El Doctor ** hizo aquí una pausa y respiró profundamente, como si estuviese en realidad aspirando valor para continuar: «A cambio de compartir la fortuna de los Condes **, acepté el pacto monstruoso… Me vendí a él. Logré mantener vivo a Tuccio hasta 1968: en total, sufrió veintitrés años de encierro -nunca salió ni un solo minuto de la diminuta celda disimulada en el sótano- durante los que no se ablandó la ferocidad de mi esposa. De hecho, su vida quedó tras el fallecimiento malsanamente vacía. Vivía para atormentar a Tuccio y creo que acabó por morir, tres años después y con la razón ya por completo desquiciada, a causa de su ausencia. En su lecho de muerte me confesó que se sentía feliz. Podía morir tranquila, dijo. Gracias a mí, que conocía la horrenda historia porque había sido copartícipe de ella, Tuccio seguiría sufriendo, aunque sólo fuese en mi espíritu. En una palabra, seguiría vivo en mí… Cuando me quedé solo, traté de quitar importancia a la maldición, pero no fue posible. Aunque enterré a Tuccio bajo toneladas de cemento que cegaron para siempre su celda, el espectro del desdichado, unido al de mi esposa, ha seguido durante estos diecisiete años aquí… -el Doctor ** se tomó en este punto cierto tiempo para meditar, antes de pronunciarla, su siguiente, simple y terrible palabra- conmigo», concluyó abarcando el Palacio con un gesto de la mano; al principio me sorprendió la aparente inocencia de su frase, pero reparando en su mirada, pura angustia viva en medio del abatimiento acobardado del cuerpo encogido, comprendí su verdadera dimensión terrorífica.

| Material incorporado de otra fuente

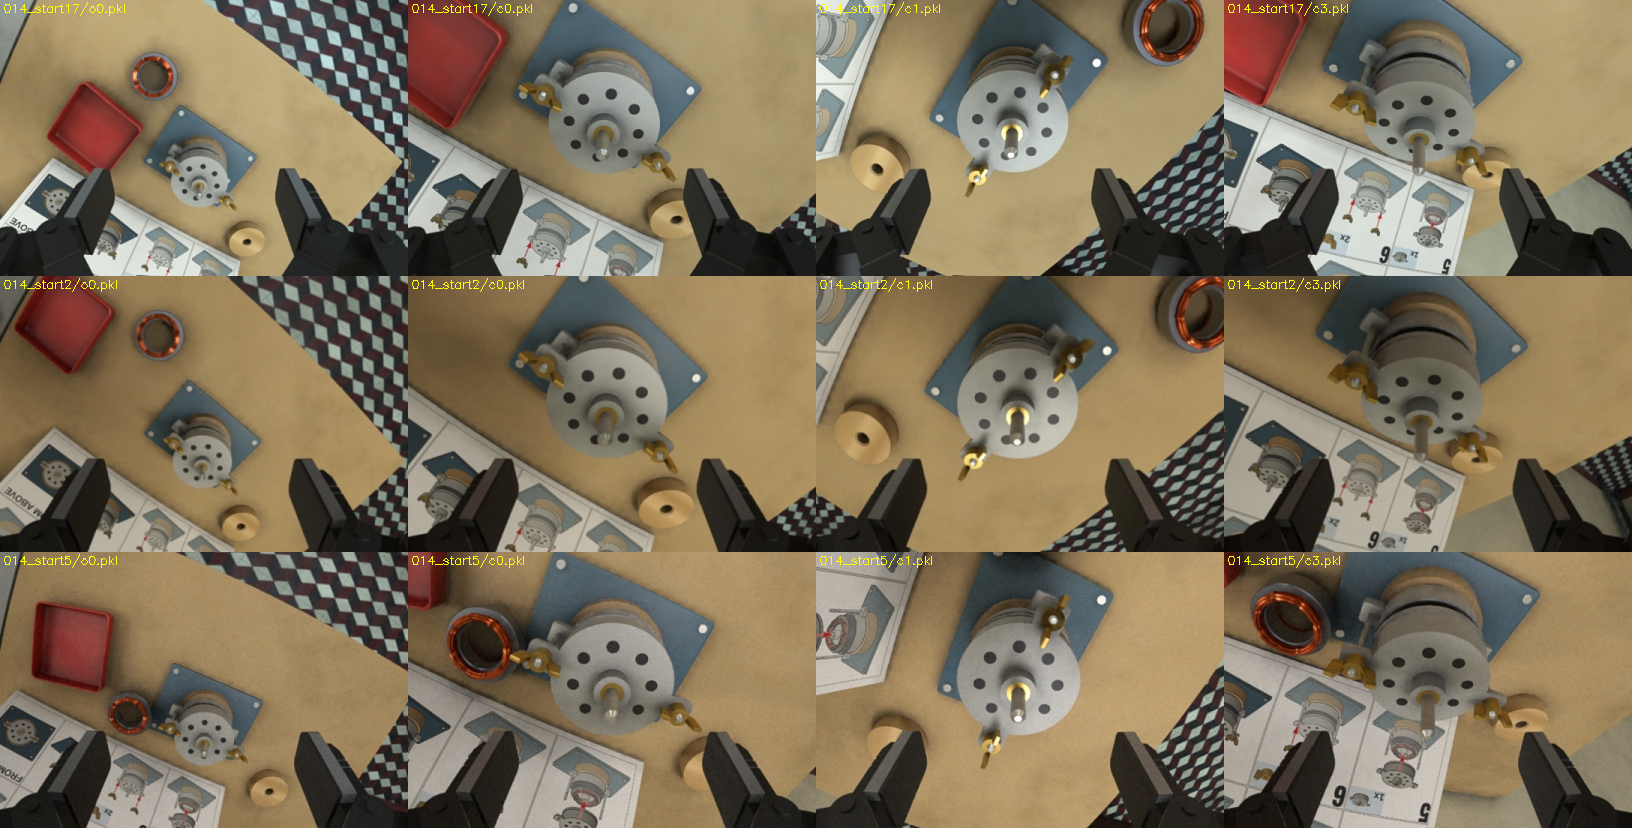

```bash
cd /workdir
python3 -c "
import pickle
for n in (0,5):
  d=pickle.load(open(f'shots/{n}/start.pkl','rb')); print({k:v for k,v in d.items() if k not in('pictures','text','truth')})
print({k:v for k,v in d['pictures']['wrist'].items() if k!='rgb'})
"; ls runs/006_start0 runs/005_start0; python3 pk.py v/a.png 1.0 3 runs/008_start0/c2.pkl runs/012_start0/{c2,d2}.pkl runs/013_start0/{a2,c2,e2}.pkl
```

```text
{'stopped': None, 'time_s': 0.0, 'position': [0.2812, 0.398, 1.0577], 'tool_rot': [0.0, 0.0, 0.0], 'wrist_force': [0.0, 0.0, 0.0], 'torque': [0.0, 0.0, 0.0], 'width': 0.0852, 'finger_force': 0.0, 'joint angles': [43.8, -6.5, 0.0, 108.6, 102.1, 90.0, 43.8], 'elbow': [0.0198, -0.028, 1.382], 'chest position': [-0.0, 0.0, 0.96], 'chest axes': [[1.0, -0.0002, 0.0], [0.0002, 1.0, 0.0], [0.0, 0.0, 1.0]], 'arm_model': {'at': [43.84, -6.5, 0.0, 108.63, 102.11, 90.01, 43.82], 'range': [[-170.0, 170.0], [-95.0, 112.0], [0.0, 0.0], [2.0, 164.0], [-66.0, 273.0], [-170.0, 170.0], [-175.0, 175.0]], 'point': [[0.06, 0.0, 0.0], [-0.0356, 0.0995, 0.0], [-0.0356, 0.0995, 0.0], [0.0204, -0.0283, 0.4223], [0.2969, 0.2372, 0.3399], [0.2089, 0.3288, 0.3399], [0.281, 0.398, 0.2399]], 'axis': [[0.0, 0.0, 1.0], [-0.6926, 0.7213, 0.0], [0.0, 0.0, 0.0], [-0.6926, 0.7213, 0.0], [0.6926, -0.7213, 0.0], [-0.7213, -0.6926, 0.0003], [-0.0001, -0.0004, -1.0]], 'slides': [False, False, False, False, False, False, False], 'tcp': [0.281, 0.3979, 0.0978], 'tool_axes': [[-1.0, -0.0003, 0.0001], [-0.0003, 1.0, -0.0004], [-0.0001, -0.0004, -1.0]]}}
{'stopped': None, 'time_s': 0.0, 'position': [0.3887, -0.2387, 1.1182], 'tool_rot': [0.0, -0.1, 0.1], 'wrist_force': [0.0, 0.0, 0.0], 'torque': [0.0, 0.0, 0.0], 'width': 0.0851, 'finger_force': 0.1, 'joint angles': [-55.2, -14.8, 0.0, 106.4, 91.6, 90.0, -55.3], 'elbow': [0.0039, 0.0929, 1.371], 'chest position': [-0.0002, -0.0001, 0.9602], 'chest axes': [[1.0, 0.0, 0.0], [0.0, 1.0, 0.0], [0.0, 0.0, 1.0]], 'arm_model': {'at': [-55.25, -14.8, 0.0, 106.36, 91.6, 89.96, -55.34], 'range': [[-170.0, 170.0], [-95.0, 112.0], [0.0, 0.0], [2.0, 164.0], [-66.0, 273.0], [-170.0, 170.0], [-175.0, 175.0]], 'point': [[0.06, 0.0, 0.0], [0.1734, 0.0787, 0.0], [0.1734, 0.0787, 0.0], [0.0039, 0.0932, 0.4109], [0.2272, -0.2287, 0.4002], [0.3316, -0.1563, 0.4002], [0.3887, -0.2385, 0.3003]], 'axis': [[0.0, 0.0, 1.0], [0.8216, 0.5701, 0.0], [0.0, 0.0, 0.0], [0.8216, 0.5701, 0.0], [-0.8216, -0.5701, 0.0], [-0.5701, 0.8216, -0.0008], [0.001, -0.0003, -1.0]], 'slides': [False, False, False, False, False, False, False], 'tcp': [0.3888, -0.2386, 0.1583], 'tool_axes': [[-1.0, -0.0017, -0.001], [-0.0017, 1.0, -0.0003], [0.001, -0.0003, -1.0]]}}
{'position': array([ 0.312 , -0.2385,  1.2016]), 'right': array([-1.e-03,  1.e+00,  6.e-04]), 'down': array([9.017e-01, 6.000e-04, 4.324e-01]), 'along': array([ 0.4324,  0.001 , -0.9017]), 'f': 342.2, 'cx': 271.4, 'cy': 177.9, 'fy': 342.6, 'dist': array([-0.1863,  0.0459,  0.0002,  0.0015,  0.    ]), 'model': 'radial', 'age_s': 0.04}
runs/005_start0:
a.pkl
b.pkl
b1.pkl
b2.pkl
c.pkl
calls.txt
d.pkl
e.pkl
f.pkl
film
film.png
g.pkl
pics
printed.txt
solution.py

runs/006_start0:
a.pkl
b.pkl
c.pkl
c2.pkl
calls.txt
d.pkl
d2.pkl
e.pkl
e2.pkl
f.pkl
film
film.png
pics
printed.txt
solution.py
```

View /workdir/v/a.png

Aunque no lo incluyó en su informe, Vanel me confesó a título personal que abandonó el Palacio apresuradamente, desasosegada por la imagen del Doctor ** hundido en silencio en el sofá del gran salón del Palacio donde, apenas se quedase solo, sus remordimientos volverían para atormentarle… Vanel adjuntó al informe una serie de portadas y reportajes del año 1971 entresacadas de las revistas del corazón: fotografías del esplendor juvenil de la Condesa ** y también de su lujoso entierro, con el ataúd custodiado por el viudo cabizbajo al que ni los compungidos pésames de los representantes de las casas reales europeas parecían poder consolar. Me estremecí al recordar que una vez, mucho tiempo atrás, la Condesa ** y yo fuimos presentados durante una recepción con motivo del 14 de Julio. Aquel día mantuvimos una frivola conversación sobre ópera -lo recuerdo con precisión porque logró irritarme a causa de su insistencia en opiniones extravagantes-, sin imaginar que el espíritu de Víctor Lars, que tan fatalmente decisivo había sido en la vida de los dos, era el nexo que nos unía por encima de las inocuas discrepancias musicales. Y ahora, la Condesa ** me había legado, además del odio todavía insatisfecho que en su día legó también al Doctor **, una pista a utilizar: llegado el caso, podría exhumarse el cadáver de Tuccio. Lars no había sido responsable directo de su muerte, pero sí causa primera de ella, y como en el caso de Crandell, así lo confesaba en su carta. Tal vez los hechos podrían impresionar con efectividad a un juez… Dos circunstancias incriminatorias ciertamente endebles, pero las únicas que, por el lado de París, había conseguido sumar Vanel al osario del jardín de Loissy. La pista americana de Lars fue, afortunadamente, mucho más fructífera.

2.- VÍCTOR LARS EN AMÉRICA (DESDE SU HUIDA DE FRANCIA HASTA HOY).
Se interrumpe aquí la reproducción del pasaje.